Δευτέρα 1 Νοεμβρίου 2010

Plans to Transform Montenegrin Fort Come Under Fire


29 Oct 2010 / 15:11
Investors plan to transform the untouched Cape Arza at the entrance of Boka Kotorska Bay in Montenegro into a concrete tourism resort, provoking an outcry from the civil society sector.

Nela Lazarevic
Unless the government's urbanism study due in December includes restrictions, RCG Invest, a joint venture between Budva-based Tradeunique's owner Marko Latinovic and his Russian investment partners, will transform the 19th century Austro-Hungarian fortress Arza, currently surrounded only by sea and vegetation, into the focal point of a 45,000 square metre concrete tourist residence block.
While the investors have enthusiastically announced that the project will shine a new light on Montenegro's entire tourism offer, local architects and members of the civil society sector are shocked by the amount of concrete they pour into what is now the unspoiled natural habitat of the fortress.

Experts claim that the vegetation surrounding the fortress is an integral part of the structure, and that therefore there should be no construction in its immediate proximity.

"If this project is to be approved, Arza will be completely "eaten up" by concrete, and the wider area around it will lose its current natural, cultural and historical value," architect and cultural heritage coordinator at the Kotor-based NGO Expeditio, Sandra Kapetanovic, told Balkan Insight.

RCG Invest bought the Arza fortress and 10 hectares (100,000 square metres) of surrounding land in 2005 from the Fund for the Reform of the Serbia and Montenegro Military, which sold it as military surplus.

At the moment of purchase, no urbanization plan had ever been made for Arza, so the study due in December will show for the first time if the investors' plans match the government's position.

Montenegro's Urbanisation and Environmental Protection Ministry ignored dozens of calls and emails Balkan Insight sent over the past month asking about their position regarding the investors' plans.
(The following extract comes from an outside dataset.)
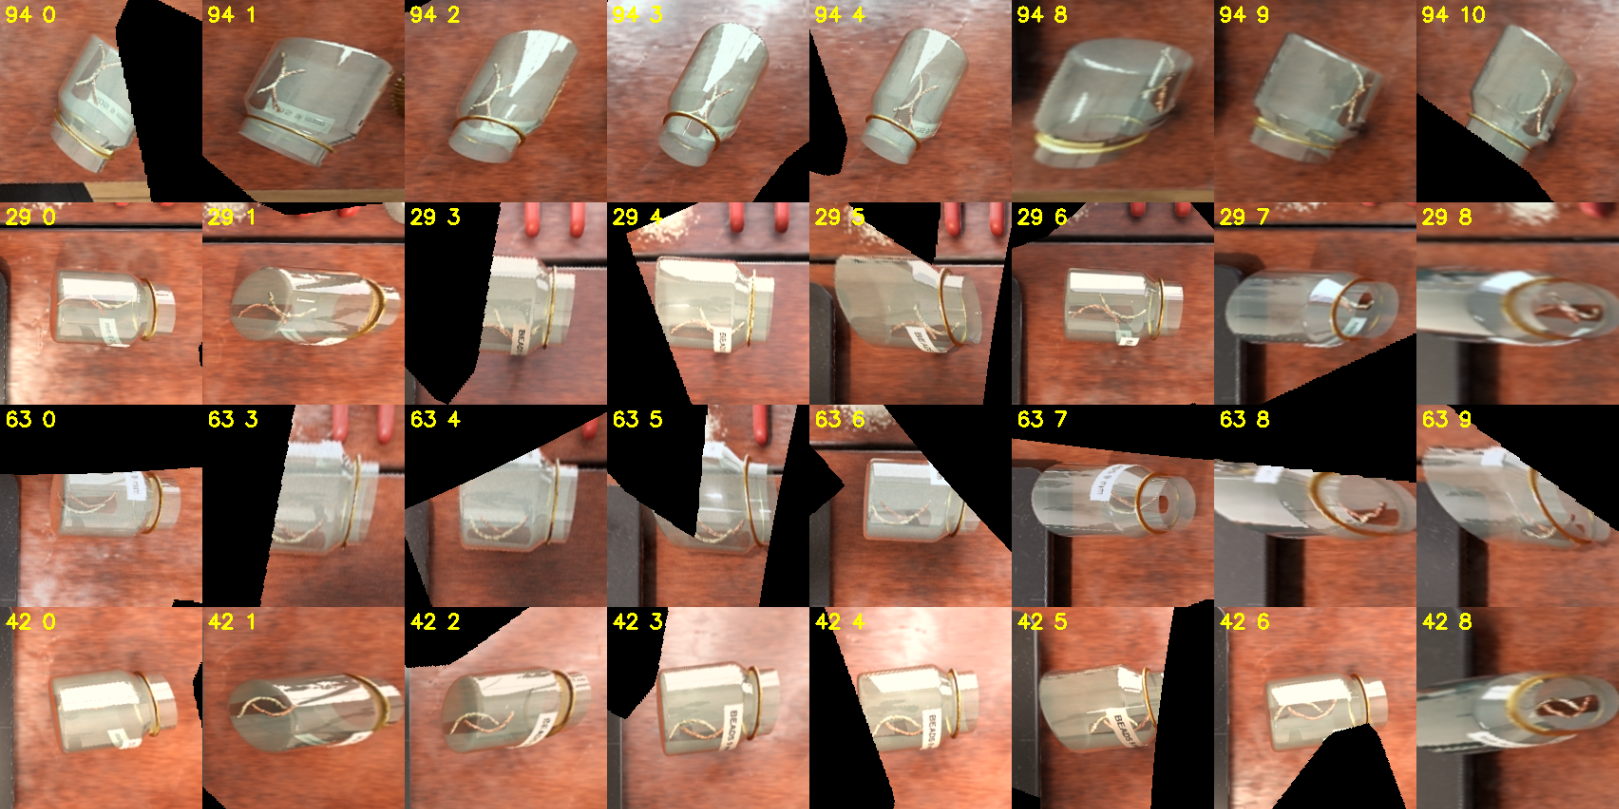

Tradeunique, one of the investment partners, told Balkan Insight that the government is too restrictive and hasn't moved fast enough to approve the project.

"It is not easy to find partners to invest large sums of money with these kind of barriers," Tradeunique director Goran Bojanic complained.

If the government approves the plan, RCG Invest intends to start construction by the end of 2011, while the project should be finished by 2015 at the latest. Bojanic told Balkan Insight that it would cost at least 150 million euros.

Like many Montenegrin fortresses, Arza is not on the country's official list of protected monuments, which is why it was possible to sell the structure in the first place.

Montenegro's Agency for the Protection of Monuments officially safeguards only a small part of the country's historic buildings, while all the rest have been listed as "potential monuments" for years.

Local and international experts seem to agree that all the fortresses from Boka Kotorska area should be officially protected as important cultural heritage.

"I would like to see all the Austro-Hungarian fortresses in Boka Kotorska immediately protected by the authorities," Valker Pachauer, a lecturer at the University of Graz and a specialist who specialises in Montenegrin fortifications, told Balkan Insight, explaining that they are extremely valuable parts of the cultural heritage of both Montenegro and Austria.

Ruzica Ivanovic of the Regional Agency for the Protection of Monuments in Kotor said that monuments that are not on the official list still enjoy some safeguards. The Agency has expressed its concerns regarding the volume andheight of the planned buildings at Arza.

"The construction should be downsized to a level that will not rival the fortifications," Ivanovic wrote to the government several months ago.

Asked about the extent to which the government considers the advice of the regional agency, Ivanovic responded that the fact that the location study has undergone several changes and is still not finished "speaks for itself".